MetroTech's has grown beyond its original plan, to 5.8 million square feet. Its total job count has grown, too, to 22,000 today. But most, business leaders acknowledge, were positions that moved in from elsewhere in the city. "Those were not new jobs," says Michael Burke, director of the Brooklyn Downtown Business Council, an offshoot of the borough's chamber of commerce. "A lot of those jobs existed when the buildings went up. For the most part, they were relocated jobs."
(Emphasis added)
Schuerman now works for the Observer, but didn't write the Hindy story.

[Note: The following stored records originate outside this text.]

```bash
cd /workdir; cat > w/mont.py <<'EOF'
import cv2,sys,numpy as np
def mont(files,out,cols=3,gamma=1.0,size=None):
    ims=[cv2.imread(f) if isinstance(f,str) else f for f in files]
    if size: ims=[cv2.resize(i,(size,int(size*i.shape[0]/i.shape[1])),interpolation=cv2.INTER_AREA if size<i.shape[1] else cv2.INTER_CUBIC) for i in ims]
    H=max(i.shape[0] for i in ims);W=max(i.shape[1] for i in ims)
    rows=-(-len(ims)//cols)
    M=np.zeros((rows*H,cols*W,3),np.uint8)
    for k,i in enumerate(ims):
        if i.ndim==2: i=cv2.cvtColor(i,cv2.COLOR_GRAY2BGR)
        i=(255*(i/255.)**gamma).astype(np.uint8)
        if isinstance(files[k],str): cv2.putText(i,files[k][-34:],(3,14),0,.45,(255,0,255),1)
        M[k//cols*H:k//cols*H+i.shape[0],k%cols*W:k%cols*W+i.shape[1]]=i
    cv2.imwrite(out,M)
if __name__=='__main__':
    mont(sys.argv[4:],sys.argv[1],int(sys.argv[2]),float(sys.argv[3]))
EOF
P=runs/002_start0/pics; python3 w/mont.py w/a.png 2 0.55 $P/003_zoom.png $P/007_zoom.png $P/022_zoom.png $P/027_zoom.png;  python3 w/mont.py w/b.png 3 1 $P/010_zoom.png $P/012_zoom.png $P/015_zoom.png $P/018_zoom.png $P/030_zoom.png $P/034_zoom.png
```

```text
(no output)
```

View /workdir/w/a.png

(Update: A reader points out that, taken literally, Hindy's correct: MetroTech did bring jobs to Brooklyn. However, relocating jobs from Manhattan to Brooklyn isn't much of a solution. City officials might say that at least the jobs weren't lost to New Jersey, and that justifies the subsidies to keep them in New York City. Perhaps. But the important point, I think, is that the project didn't fulfill the initial promises.)
Jobs at AY
As for Atlantic Yards, the Observer quotes Hindy:
“Brooklyn has a serious need for jobs,” he said. “Pfizer just closed their plant over in Bed-Stuy. Domino Sugar closed last year down on the waterfront here. Those big industrial plants just aren’t feasible here anymore. So something’s gotta replace it. Things like the development at Coney Island and things like Atlantic Yards—that’s what we have to work with, and we have to make the best of it.”
Remember, Forest City Ratner once promoted space for 10,000 office jobs at Atlantic Yards. Now there would be space for 1340 jobs, with perhaps 375 new jobs.
Sure, there would be some spinoff in service and retail jobs generated by new residents in the area, but it's hard to say that, in Hindy's words, we've been making the best of it.